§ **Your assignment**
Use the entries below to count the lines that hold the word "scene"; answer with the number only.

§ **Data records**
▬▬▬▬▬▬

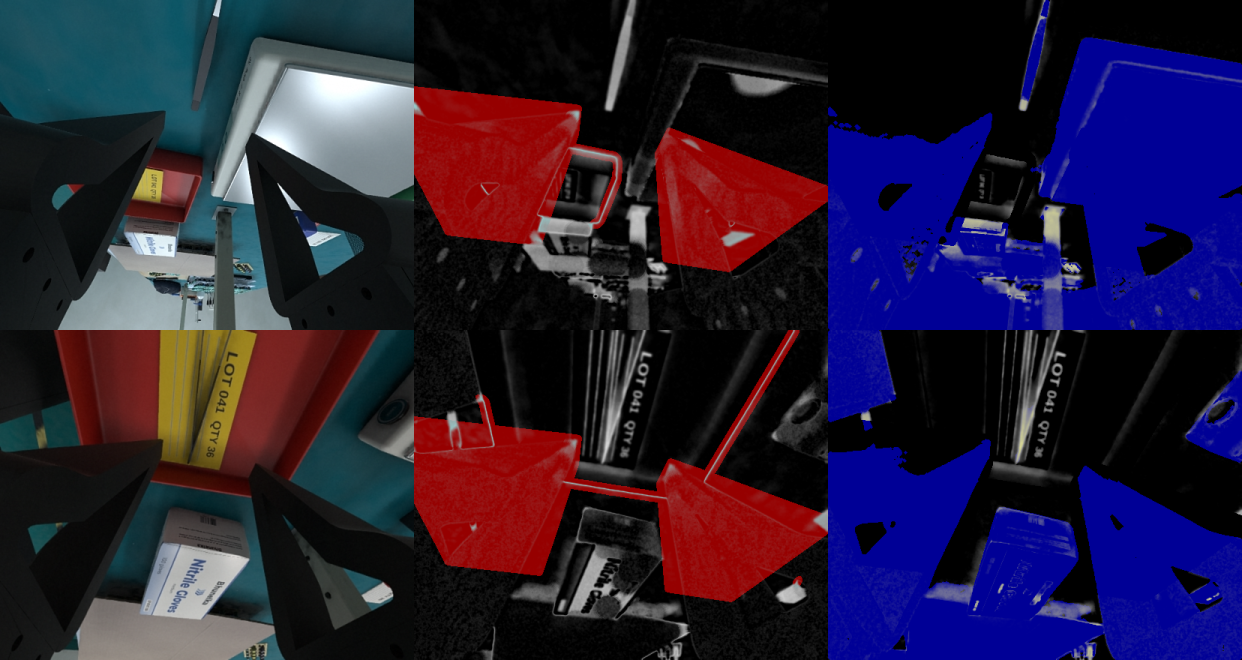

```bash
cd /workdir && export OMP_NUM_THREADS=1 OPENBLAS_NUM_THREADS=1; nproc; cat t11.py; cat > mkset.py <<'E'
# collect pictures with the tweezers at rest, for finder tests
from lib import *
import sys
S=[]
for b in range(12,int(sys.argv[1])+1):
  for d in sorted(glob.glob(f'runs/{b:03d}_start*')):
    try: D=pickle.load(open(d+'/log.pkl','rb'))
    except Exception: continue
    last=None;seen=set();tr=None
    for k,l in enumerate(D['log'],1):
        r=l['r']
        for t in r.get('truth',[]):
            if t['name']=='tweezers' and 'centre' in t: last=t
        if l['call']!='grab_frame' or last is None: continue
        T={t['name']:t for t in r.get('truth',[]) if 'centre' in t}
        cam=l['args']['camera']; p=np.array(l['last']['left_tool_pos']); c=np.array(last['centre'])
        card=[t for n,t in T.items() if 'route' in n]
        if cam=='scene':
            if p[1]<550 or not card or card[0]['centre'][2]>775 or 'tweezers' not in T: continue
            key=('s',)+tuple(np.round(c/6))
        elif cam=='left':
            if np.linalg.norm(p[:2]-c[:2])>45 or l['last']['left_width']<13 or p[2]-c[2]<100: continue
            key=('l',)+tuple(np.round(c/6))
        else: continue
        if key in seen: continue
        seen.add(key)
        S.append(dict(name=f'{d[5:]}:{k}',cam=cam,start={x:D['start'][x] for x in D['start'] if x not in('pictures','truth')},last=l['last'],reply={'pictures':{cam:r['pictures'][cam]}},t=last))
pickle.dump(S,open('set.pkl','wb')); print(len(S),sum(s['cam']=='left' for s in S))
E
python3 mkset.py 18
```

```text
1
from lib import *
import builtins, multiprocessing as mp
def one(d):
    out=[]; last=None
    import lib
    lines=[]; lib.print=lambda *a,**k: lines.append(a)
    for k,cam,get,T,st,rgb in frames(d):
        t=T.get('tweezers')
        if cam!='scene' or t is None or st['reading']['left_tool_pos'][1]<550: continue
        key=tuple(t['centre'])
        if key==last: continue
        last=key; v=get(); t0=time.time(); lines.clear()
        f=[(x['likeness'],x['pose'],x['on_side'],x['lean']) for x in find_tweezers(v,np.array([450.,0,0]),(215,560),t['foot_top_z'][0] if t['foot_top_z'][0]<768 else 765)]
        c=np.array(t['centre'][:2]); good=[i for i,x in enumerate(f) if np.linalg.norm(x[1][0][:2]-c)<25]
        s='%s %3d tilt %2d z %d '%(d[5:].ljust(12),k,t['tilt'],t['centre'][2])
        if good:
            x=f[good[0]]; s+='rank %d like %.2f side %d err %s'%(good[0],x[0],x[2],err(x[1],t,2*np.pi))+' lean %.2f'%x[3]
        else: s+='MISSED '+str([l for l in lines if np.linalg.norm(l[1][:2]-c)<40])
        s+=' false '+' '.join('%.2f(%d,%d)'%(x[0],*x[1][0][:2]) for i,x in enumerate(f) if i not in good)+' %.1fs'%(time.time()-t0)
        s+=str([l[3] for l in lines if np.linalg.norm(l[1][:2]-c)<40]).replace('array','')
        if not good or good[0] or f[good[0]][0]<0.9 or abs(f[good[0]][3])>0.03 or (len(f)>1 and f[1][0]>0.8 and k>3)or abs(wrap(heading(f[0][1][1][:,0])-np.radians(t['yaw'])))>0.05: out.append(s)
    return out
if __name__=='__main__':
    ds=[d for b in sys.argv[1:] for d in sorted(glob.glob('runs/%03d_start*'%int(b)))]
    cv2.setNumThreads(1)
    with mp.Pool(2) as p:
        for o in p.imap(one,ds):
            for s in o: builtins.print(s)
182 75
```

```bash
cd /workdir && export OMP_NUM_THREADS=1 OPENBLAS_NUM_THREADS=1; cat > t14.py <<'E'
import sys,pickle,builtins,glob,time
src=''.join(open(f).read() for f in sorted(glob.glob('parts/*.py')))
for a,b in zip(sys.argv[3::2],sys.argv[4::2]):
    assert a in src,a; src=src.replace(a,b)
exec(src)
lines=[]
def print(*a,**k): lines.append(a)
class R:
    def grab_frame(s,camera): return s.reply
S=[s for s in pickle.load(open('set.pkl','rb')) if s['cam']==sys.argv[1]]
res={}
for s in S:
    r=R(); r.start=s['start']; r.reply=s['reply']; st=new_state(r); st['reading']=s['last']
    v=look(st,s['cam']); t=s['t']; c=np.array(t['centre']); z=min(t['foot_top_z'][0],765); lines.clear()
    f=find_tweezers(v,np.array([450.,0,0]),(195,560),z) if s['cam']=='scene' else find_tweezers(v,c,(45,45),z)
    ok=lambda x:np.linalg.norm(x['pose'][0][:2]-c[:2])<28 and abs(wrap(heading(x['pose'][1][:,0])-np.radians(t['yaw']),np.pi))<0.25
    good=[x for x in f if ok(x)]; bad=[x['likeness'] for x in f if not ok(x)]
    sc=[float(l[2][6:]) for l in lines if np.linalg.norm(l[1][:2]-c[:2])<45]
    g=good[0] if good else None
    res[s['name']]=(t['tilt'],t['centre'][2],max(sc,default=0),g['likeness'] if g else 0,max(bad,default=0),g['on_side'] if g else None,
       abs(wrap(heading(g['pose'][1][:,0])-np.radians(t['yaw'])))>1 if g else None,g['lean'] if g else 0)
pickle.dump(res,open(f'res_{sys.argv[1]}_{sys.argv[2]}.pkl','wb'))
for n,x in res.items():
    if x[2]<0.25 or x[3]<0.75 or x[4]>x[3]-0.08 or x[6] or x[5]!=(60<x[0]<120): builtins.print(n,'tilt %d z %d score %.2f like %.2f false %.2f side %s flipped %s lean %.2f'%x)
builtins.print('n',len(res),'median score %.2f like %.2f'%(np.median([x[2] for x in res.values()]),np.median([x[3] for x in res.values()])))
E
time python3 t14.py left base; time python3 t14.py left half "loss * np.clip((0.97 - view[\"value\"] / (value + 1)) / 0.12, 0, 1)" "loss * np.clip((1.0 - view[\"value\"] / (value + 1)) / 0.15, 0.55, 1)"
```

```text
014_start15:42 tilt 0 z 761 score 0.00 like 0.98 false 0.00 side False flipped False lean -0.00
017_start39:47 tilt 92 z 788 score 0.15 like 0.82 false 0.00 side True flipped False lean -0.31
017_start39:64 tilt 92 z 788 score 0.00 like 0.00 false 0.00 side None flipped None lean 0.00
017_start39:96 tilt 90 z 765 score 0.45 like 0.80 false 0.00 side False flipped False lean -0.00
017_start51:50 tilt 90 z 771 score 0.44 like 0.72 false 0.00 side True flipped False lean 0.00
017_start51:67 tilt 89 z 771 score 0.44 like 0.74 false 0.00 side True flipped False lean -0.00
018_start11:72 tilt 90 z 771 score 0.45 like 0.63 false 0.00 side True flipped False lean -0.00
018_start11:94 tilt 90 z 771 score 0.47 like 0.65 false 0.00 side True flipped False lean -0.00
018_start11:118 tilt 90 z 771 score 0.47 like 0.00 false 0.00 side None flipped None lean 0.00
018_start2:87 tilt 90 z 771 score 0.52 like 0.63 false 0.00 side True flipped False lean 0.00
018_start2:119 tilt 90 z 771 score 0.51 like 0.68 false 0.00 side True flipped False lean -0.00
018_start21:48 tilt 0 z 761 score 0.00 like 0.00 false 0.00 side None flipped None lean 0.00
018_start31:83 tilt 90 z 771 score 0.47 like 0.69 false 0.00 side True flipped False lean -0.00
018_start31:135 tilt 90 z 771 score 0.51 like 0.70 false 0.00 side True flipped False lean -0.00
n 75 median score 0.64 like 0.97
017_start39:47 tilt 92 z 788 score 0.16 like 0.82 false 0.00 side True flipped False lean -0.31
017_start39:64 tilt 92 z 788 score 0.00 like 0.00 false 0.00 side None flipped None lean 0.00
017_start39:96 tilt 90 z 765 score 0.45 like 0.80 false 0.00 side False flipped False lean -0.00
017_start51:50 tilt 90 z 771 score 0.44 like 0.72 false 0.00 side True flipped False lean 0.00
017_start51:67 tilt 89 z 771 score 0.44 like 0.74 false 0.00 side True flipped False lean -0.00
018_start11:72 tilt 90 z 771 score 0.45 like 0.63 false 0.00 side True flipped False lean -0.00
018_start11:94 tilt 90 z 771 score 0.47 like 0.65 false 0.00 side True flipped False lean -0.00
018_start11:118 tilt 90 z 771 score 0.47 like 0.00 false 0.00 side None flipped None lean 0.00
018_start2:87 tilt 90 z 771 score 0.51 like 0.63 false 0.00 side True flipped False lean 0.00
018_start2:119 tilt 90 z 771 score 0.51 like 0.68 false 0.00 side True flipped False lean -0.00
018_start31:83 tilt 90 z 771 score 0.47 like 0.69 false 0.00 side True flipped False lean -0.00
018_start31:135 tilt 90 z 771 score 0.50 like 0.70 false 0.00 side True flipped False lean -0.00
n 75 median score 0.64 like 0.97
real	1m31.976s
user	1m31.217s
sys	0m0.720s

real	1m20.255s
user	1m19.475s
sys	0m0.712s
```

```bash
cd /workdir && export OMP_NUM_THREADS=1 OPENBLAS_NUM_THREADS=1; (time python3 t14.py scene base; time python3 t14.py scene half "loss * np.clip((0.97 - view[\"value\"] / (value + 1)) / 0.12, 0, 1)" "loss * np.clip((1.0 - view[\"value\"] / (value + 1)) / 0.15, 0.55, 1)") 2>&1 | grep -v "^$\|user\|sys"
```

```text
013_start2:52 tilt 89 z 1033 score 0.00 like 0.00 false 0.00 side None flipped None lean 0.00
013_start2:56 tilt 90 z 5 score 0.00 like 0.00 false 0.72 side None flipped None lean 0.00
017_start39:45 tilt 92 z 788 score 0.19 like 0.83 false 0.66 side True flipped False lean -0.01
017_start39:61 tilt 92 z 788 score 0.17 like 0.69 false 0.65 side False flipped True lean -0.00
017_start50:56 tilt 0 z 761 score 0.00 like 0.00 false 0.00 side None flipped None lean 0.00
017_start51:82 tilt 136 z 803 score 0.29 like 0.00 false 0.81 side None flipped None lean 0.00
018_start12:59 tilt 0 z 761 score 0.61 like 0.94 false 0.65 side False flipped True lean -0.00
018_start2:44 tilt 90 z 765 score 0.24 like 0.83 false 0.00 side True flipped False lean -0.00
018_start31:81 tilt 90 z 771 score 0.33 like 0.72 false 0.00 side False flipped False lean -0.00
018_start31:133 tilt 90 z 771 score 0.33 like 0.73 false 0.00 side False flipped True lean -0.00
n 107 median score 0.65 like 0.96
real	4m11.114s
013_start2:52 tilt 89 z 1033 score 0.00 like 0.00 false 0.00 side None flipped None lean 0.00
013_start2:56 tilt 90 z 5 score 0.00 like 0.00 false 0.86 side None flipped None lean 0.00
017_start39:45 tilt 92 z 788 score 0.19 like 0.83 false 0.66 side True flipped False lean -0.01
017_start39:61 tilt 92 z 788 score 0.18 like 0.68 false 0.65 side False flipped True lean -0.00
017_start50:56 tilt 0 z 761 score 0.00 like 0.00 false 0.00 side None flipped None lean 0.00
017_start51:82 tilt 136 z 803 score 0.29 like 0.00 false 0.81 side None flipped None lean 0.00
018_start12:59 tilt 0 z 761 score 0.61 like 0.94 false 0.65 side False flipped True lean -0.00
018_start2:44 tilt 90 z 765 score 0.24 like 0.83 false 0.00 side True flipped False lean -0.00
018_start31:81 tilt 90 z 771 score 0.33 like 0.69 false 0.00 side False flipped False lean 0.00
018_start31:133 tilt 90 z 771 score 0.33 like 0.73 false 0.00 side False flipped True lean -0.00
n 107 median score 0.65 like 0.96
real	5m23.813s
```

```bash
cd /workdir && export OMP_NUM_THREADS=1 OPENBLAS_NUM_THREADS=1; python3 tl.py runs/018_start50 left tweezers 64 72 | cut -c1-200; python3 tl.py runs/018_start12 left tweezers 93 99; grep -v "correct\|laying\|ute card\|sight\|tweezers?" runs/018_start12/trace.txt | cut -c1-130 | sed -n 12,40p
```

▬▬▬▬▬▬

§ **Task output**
4